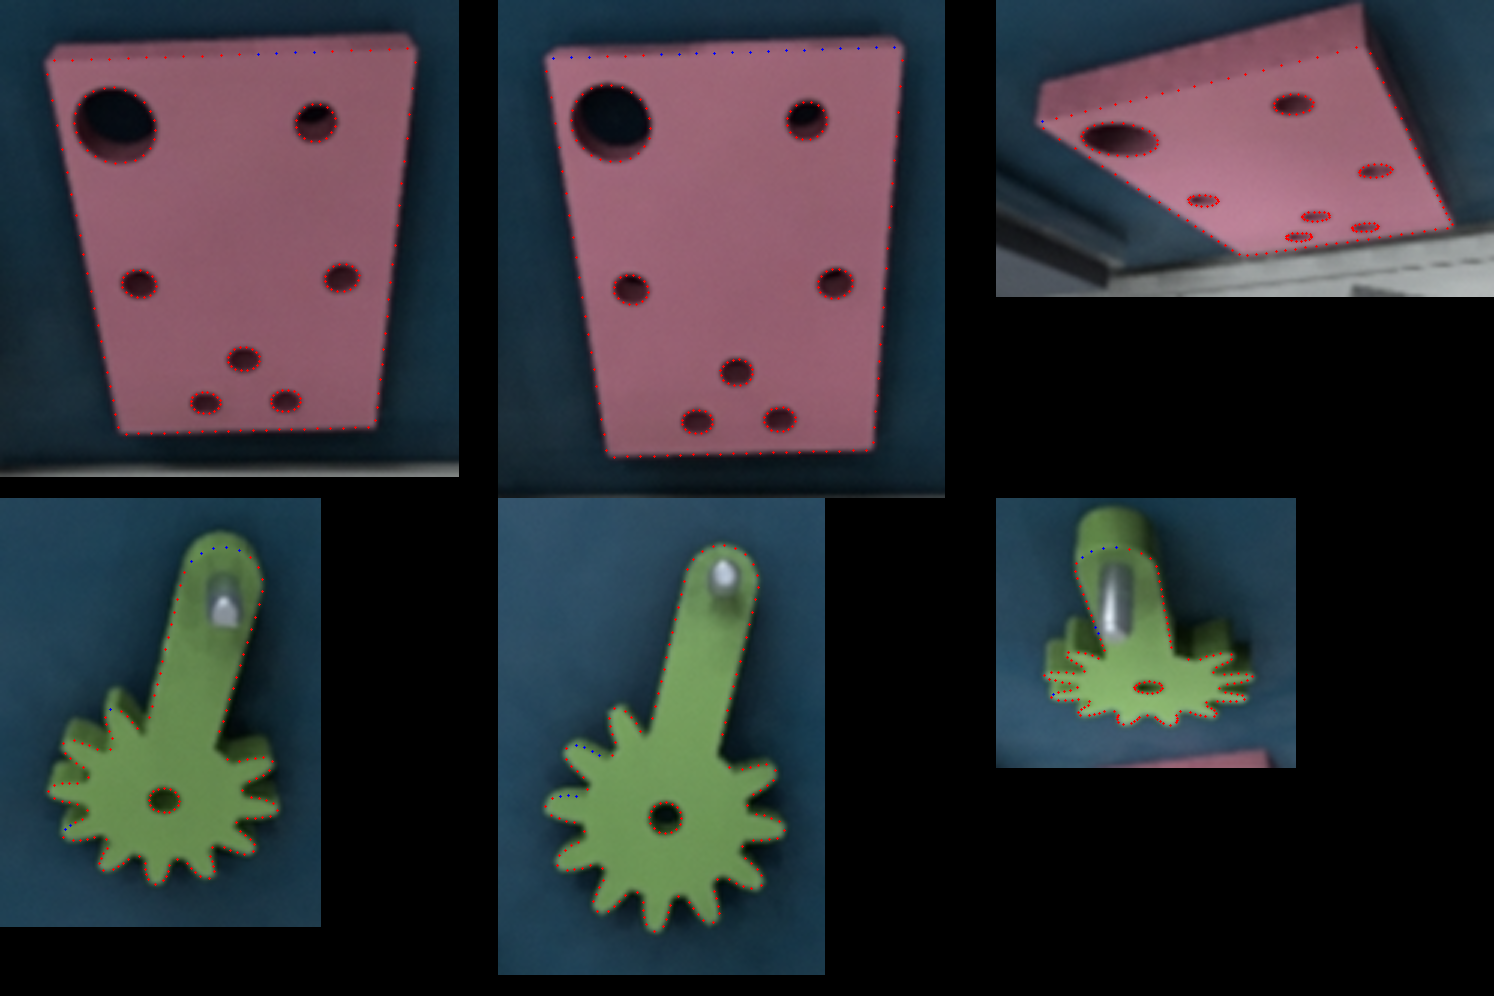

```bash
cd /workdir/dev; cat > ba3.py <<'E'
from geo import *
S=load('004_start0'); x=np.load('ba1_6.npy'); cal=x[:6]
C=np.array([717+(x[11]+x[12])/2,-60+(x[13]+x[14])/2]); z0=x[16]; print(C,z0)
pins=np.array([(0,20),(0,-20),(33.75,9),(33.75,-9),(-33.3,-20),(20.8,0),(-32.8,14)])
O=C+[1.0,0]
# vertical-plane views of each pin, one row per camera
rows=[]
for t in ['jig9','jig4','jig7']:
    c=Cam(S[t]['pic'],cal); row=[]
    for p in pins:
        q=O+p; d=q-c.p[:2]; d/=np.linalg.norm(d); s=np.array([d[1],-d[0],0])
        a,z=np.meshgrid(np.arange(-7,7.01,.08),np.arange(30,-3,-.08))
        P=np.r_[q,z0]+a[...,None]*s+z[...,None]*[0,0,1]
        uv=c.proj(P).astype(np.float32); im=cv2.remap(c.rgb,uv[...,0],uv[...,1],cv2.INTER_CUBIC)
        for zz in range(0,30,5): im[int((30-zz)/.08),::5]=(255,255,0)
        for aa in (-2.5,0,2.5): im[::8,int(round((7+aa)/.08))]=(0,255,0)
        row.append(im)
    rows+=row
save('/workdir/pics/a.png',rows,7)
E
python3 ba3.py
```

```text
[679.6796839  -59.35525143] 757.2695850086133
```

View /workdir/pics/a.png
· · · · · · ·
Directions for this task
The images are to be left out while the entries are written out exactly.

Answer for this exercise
```bash
cd /workdir/dev; cat > ba3.py <<'E'
from geo import *
S=load('004_start0'); x=np.load('ba1_6.npy'); cal=x[:6]
C=np.array([717+(x[11]+x[12])/2,-60+(x[13]+x[14])/2]); z0=x[16]; print(C,z0)
pins=np.array([(0,20),(0,-20),(33.75,9),(33.75,-9),(-33.3,-20),(20.8,0),(-32.8,14)])
O=C+[1.0,0]
# vertical-plane views of each pin, one row per camera
rows=[]
for t in ['jig9','jig4','jig7']:
    c=Cam(S[t]['pic'],cal); row=[]
    for p in pins:
        q=O+p; d=q-c.p[:2]; d/=np.linalg.norm(d); s=np.array([d[1],-d[0],0])
        a,z=np.meshgrid(np.arange(-7,7.01,.08),np.arange(30,-3,-.08))
        P=np.r_[q,z0]+a[...,None]*s+z[...,None]*[0,0,1]
        uv=c.proj(P).astype(np.float32); im=cv2.remap(c.rgb,uv[...,0],uv[...,1],cv2.INTER_CUBIC)
        for zz in range(0,30,5): im[int((30-zz)/.08),::5]=(255,255,0)
        for aa in (-2.5,0,2.5): im[::8,int(round((7+aa)/.08))]=(0,255,0)
        row.append(im)
    rows+=row
save('/workdir/pics/a.png',rows,7)
E
python3 ba3.py
```

```text
[679.6796839  -59.35525143] 757.2695850086133
```

View /workdir/pics/a.png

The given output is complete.